Trooper Hannah DeGoey guides her silver Charger through Reno traffic as the sun sets, flipping on her radar from time to time to check the speed of cars whizzing by.

There’s a young driver who was speeding and driving friends around with expired insurance, and a man in a VW Bug who she saw using his cell phone on the freeway; she stops both and politely issues tickets. But mercifully, radio reports of a rollover on I-80 were false alarms, and nobody seems to be showing obvious signs of driving under the influence on this Friday night.

“I feel so strongly about getting drunk drivers off the road,” said DeGoey, who joined the Nevada Highway Patrol after years in a police department. “Even though our pay is less than the surrounding agencies, we're short-staffed just like everyone else, the mission of the highway patrol just really spoke to me.”
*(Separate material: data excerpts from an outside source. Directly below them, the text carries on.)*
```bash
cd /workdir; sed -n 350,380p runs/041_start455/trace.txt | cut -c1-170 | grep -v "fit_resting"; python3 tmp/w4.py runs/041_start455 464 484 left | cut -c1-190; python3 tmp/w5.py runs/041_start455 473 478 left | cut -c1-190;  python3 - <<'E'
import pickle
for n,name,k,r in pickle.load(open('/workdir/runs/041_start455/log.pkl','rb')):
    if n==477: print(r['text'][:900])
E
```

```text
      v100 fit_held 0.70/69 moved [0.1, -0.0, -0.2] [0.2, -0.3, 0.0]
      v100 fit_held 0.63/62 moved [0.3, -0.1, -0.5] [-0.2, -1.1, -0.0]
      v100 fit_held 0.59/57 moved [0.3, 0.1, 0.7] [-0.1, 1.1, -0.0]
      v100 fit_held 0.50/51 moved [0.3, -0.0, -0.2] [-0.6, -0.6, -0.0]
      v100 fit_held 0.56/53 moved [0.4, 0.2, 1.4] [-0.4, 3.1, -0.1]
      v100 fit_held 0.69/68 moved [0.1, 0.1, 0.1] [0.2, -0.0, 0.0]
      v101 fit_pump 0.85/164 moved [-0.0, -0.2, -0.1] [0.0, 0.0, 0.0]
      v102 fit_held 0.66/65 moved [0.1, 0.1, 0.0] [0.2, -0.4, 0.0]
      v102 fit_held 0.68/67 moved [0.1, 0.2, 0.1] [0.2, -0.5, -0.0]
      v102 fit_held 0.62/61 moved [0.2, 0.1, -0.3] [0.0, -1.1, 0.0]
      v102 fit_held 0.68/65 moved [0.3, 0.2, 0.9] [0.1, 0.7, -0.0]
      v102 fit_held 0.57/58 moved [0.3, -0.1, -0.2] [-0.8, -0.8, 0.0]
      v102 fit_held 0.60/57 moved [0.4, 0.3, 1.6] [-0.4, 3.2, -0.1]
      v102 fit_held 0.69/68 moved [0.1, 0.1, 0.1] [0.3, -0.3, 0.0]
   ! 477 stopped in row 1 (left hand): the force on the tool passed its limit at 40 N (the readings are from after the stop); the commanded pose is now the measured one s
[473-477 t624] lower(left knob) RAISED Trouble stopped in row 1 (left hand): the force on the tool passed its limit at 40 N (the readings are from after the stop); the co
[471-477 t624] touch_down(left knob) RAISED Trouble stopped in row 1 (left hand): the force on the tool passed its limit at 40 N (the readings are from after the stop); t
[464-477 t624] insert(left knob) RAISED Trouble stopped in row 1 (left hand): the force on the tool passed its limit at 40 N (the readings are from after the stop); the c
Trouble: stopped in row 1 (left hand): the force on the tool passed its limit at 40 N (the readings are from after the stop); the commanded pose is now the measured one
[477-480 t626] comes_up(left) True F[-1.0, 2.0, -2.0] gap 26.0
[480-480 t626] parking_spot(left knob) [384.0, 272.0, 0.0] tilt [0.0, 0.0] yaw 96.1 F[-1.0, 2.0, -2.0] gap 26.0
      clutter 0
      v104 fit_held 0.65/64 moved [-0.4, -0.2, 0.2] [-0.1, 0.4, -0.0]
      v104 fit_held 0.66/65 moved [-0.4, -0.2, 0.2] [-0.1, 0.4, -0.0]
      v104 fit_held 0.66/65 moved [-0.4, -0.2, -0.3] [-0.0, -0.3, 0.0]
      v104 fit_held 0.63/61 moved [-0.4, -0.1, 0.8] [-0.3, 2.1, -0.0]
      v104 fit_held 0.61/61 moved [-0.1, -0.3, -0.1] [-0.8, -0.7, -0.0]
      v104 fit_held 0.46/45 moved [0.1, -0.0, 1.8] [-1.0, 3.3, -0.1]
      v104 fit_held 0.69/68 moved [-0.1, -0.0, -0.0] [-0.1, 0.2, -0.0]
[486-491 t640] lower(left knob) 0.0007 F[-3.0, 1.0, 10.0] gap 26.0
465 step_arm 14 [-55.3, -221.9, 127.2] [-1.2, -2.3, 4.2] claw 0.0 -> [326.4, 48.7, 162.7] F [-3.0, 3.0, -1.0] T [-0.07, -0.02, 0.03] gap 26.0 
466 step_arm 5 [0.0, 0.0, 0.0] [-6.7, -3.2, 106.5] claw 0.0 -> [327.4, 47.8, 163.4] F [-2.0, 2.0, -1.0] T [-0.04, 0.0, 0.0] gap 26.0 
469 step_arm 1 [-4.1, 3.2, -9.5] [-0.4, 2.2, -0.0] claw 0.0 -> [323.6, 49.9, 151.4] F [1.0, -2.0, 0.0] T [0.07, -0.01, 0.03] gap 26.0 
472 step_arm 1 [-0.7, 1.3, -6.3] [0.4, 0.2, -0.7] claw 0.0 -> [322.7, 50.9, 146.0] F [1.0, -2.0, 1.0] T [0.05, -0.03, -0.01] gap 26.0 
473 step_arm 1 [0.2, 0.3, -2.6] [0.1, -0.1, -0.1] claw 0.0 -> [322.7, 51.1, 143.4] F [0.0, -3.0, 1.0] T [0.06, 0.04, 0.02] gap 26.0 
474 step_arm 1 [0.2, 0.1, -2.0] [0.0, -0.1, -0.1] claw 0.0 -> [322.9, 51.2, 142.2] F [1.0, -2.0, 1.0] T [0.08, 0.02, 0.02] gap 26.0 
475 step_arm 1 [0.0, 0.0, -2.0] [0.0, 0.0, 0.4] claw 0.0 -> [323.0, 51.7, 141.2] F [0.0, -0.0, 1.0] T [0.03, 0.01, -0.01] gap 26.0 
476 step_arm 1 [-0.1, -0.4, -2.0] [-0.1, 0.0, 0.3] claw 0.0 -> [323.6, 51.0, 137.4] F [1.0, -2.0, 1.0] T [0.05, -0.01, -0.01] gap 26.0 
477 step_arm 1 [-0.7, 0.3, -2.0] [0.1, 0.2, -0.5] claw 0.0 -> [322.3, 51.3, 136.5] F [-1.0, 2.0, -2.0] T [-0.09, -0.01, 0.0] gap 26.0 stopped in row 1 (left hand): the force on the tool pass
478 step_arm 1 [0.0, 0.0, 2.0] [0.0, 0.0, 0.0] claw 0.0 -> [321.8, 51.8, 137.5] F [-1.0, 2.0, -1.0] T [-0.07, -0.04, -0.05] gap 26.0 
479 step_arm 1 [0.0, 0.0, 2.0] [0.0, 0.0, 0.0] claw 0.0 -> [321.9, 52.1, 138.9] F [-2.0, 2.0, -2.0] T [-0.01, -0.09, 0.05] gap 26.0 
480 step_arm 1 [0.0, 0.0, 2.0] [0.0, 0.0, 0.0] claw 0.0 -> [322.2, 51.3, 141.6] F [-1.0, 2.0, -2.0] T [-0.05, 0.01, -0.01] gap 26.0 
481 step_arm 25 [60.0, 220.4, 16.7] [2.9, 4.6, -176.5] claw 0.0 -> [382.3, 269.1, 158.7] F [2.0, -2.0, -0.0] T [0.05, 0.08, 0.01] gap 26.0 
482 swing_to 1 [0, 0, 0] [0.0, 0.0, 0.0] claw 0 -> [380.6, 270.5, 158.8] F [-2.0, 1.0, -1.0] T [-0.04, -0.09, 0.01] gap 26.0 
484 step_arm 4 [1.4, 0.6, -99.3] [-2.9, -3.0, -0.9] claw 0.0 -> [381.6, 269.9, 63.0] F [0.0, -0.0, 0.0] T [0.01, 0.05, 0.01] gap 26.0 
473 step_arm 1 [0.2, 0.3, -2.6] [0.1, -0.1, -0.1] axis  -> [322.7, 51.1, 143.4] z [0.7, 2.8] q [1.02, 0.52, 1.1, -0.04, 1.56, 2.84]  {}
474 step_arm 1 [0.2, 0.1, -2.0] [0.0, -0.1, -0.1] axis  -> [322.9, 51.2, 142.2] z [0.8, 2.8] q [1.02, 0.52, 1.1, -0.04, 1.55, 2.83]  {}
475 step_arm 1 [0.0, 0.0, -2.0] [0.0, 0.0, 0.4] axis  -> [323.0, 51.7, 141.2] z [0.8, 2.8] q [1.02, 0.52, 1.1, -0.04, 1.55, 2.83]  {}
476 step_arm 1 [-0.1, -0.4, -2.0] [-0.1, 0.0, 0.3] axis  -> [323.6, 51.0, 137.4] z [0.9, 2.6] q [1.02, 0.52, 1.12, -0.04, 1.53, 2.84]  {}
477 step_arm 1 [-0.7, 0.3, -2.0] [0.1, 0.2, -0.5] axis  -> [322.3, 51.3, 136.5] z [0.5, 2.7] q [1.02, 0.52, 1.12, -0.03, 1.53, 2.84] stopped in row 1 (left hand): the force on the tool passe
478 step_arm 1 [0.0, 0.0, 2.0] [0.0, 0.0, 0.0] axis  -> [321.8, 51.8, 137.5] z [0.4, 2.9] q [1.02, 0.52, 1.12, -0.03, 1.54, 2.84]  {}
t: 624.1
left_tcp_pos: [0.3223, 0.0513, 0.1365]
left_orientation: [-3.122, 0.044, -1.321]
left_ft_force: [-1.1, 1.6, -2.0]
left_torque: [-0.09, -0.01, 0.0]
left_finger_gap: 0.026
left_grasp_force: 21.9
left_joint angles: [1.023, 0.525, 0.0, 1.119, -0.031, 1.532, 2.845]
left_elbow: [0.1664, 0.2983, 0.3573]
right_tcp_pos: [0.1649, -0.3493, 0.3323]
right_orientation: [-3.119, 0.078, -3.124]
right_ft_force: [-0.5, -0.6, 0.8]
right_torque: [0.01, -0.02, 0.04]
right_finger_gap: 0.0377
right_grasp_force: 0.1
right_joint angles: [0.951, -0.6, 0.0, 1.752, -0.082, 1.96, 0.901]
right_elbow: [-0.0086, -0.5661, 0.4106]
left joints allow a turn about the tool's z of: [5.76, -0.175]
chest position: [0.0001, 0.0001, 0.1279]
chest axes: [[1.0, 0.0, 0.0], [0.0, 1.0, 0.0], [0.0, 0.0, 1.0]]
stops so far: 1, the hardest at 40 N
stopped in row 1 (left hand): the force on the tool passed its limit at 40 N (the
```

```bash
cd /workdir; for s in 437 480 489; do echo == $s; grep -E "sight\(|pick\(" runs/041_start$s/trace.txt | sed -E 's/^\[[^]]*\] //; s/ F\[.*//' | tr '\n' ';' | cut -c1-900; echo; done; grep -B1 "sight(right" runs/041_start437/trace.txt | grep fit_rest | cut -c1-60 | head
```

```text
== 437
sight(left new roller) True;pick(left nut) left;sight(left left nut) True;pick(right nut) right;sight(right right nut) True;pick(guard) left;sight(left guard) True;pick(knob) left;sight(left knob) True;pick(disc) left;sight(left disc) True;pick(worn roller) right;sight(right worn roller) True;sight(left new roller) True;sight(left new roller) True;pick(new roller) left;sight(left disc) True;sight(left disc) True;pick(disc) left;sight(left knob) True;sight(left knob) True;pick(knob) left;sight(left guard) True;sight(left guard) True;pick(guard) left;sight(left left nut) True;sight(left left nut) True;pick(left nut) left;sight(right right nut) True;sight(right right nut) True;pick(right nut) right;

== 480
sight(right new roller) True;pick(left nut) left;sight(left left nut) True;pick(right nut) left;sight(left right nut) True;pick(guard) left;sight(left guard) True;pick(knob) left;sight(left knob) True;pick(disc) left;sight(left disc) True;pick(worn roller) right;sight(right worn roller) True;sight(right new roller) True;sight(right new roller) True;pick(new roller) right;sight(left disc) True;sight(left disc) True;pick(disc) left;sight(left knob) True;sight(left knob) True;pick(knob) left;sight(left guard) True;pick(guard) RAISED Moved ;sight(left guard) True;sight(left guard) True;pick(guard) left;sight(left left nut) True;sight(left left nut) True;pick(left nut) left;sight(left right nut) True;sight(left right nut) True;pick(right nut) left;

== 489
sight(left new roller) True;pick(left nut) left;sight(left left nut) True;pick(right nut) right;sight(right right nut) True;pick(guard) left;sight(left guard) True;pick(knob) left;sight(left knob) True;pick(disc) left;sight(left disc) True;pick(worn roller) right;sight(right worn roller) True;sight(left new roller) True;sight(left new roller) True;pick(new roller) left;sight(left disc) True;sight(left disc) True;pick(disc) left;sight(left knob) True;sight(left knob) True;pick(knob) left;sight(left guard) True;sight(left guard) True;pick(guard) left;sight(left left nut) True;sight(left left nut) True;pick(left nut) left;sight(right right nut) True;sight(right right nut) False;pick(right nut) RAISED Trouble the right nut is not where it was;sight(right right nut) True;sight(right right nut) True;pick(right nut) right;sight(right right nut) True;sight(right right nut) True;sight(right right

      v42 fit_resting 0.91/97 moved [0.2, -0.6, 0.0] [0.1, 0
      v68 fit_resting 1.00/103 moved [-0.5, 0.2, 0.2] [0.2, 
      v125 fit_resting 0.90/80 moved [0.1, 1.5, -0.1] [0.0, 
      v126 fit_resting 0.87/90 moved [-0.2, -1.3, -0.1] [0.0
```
DeGoey is carrying on at a time when Nevada is at a crossroads: still trying to understand the implications of legalizing adult use marijuana three years ago, and how to ensure those who are driving when they shouldn’t face consequences without ensnaring those whose legal high has long since worn off. She has specialized training to detect impairment not just from alcohol, but marijuana and other drugs.

Still, it’s a murky proposition. Cannabis works through the body differently than alcohol, eluding clear-cut measurements like the 0.8 blood alcohol content threshold. Limitations on crash data record-keeping and the rise of “poly substance” use in which more than one chemical shows up in the blood at the time of a crash make it difficult to pin blame.

“In order to draw accurate conclusions we need more data regarding the role of marijuana use and traffic crashes. At present the State has a limited set of data to work with,” said Amy Davey, administrator of the Nevada Office of Traffic Safety. “What we do know based on 2016 through 2019 data is that a little over half of all fatal crashes in Nevada include the presence of one or more impairing substances in an individual involved in the crash.”

Democratic Assemblyman Steve Yeager, who’s chairing a committee that is spending the year developing recommendations on how to tweak Nevada law on marijuana DUIs, said he doesn’t think the sky is falling on road safety since cannabis became legal. Just as in the aftermath of Prohibition, states are increasingly allowing adults to make decisions about cannabis use.

“None of the evidence that was there made me think that we've had any sort of dramatic increase. I think we're more aware that people are using cannabis and we're more aware of the poly drug use where people are using multiple substances,” he said in an interview. “I think it's really hard to kind of come up with a correlation. … Even in the other states, some of the data that was presented, I thought it was really unclear.”

States that have gone through similar exercises, such as Michigan, have advised against setting any specific numbers on what constitutes a marijuana DUI, instead recommending officers determine on a case-by-case basis who is impaired.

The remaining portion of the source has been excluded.